Ces séries plaisent également aux diffuseurs. En Turquie, elles sont diffusées une fois par semaine et peuvent durer jusqu’à trois heures. Une fois vendues aux pays étrangers, elles sont découpées et passent plus souvent, parfois tous les jours. Les chaînes de télévision peuvent faire durer une série pendant des centaines d’épisodes. Les séries coréennes sont bonnes, explique Izzet Pinto, un distributeur de programmes télévisés, mais elles ne durent que treize heures commerciales, alors que les turques peuvent en faire jusqu’à deux cents.

Redorer le blason

Ces séries contribuent à améliorer l’image de la Turquie, en particulier dans les anciens territoires de l’Empire ottoman. Yasemin Celikkol, de l’université américaine Northwestern au Qatar, a grandi en Bulgarie. Les Turcs avaient à l’époque la réputation d’être “démoniaques, barbares et terribles”, mais les séries turques contribuent, selon elle, à modifier cette perception. Les Bulgares avaient tendance à passer leurs vacances en Grèce, mais maintenant ils vont plus en Turquie qu’avant, ajoute-t-elle.

L’État s’en mêle aussi. En 2012, le président Recep Tayyip Erdogan a reproché à Muhtesem Yüzyil de consacrer trop de temps aux intrigues de palais et pas assez aux conquêtes de Soliman. En réaction, une chaîne publique a produit sa propre série historique : Dirilis. Ertugrul (“Résurrection. Ertugrul”), qui parle d’un guerrier turc du XIIIe siècle. En mai 2020, alors qu’une grande partie du monde était confinée à cause du Covid-19, elle a été la quatrième des séries télé les plus demandées dans le monde, selon Parrot Analytics.

Plus de liberté en streaming

Les services de streaming proposent des produits plus audacieux qui laissent leurs fans interloqués. Külup de Netflix [diffusé en France, sur la plateforme, sous le titre The Club] suit un ancien taulard qui reprend contact avec sa fille après avoir passé des années en prison. On y voit les pogroms perpétrés contre les minorités à Istanbul dans les années 1950 – un sujet politiquement sensible, c’est le moins qu’on puisse dire. Les séries proposées en streaming sont en général plus courtes : Külup compte pour le moment 20 épisodes, contre 139 pour Muhtesem Yüzyil. Les spectateurs de Bihter, un film diffusé sur Amazon qui parle d’une femme qui trompe son mari âgé et violent, ont même droit à des scènes de sexe éhontées où l’on voit des fesses nues.

En relâchant ses exigences sur ce qui peut apparaître à l’écran, la Turquie va peut-être améliorer ses chances de toucher le public anglophone, lequel est plus résistant aux séries doublées ou sous-titrées que celui de nombreux autres pays.
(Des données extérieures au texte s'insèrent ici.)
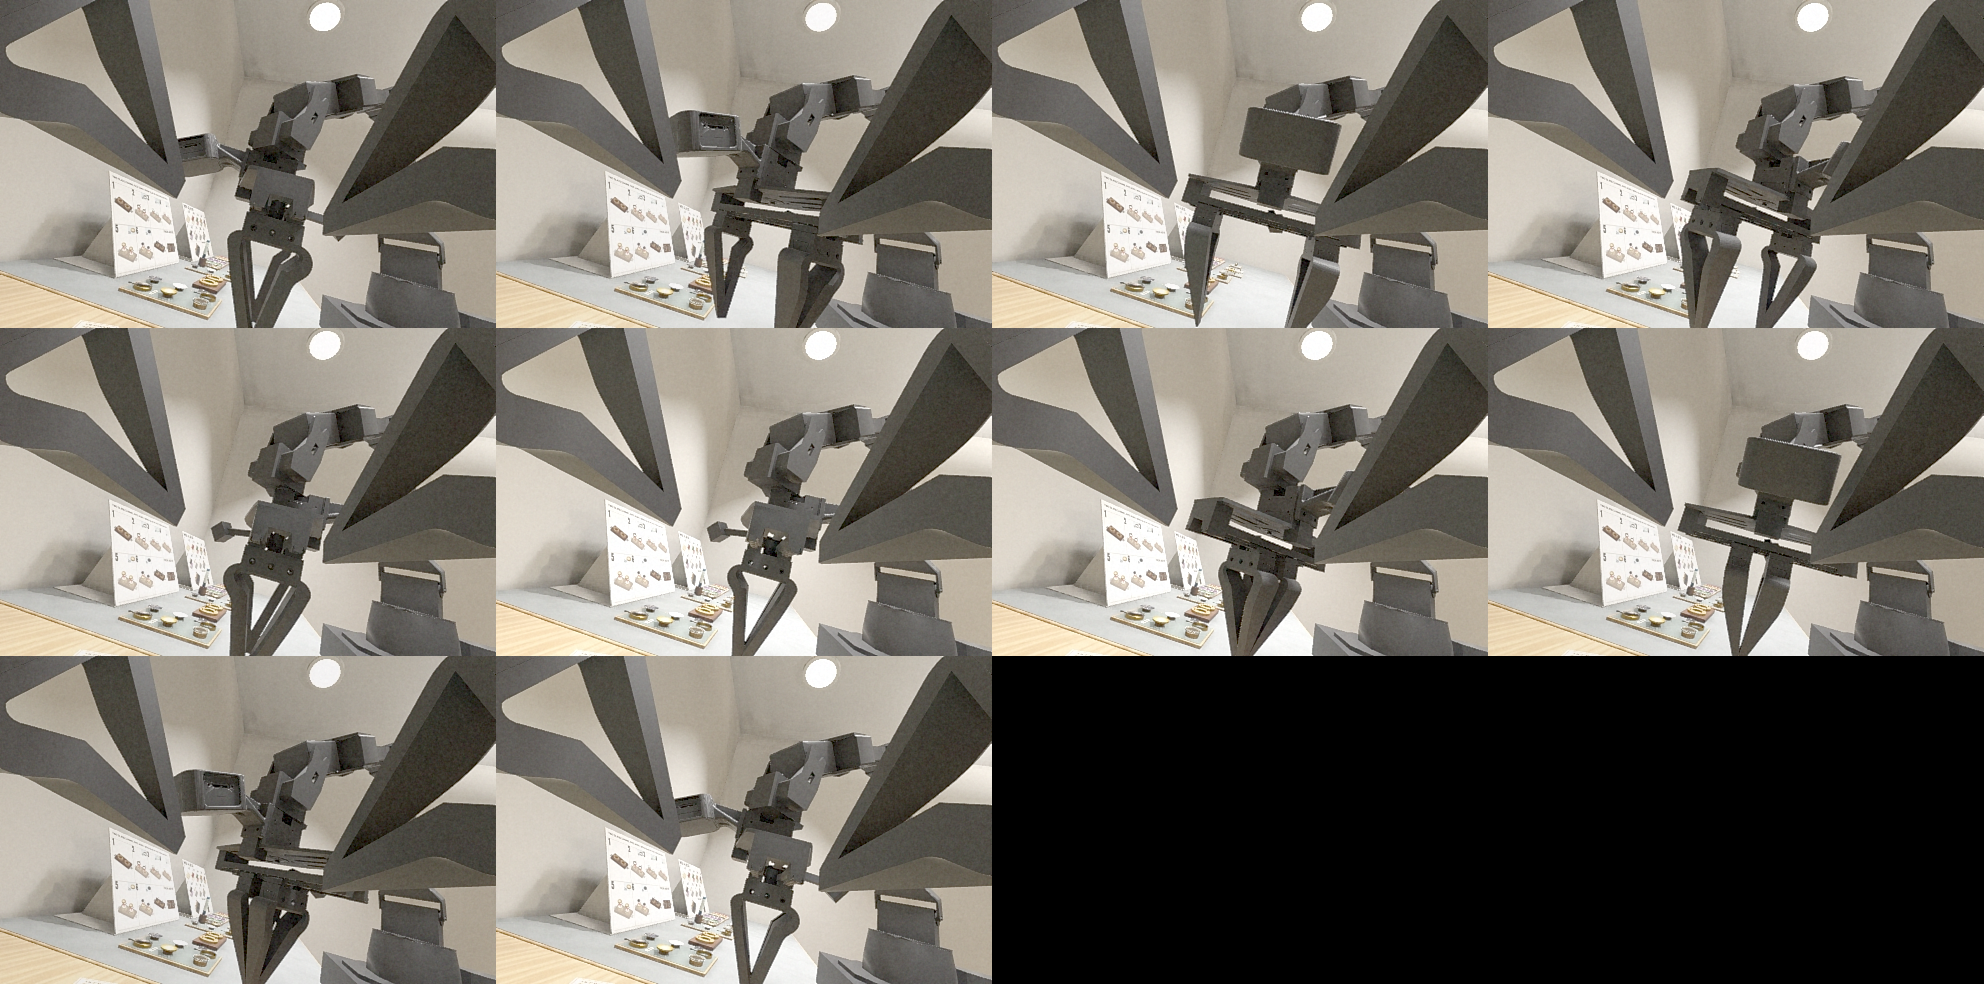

Contrairement à l’Espagne (avec La Casa de papel) ou la Corée (avec Squid Game), la Turquie n’a pas eu de grand succès aux États-Unis ou au Royaume-Uni. Kara Para Ask (Diamants noirs [disponible en France sur Netflix]) n’a jamais été très apprécié aux États-Unis, même si le footballeur argentin Lionel Messi, qui joue à Miami, et la chanteuse américaine Barbra Streisand comptent parmi ses fans.

Cependant le monde est vaste et les séries turques n’ont pas besoin de conquérir le Royaume-Uni et les États-Unis pour être dignes d’être regardées. Même Soliman, qui a ajouté des pans de l’Afrique du Nord et de l’Europe à l’Empire ottoman, n’est pas allé aussi loin.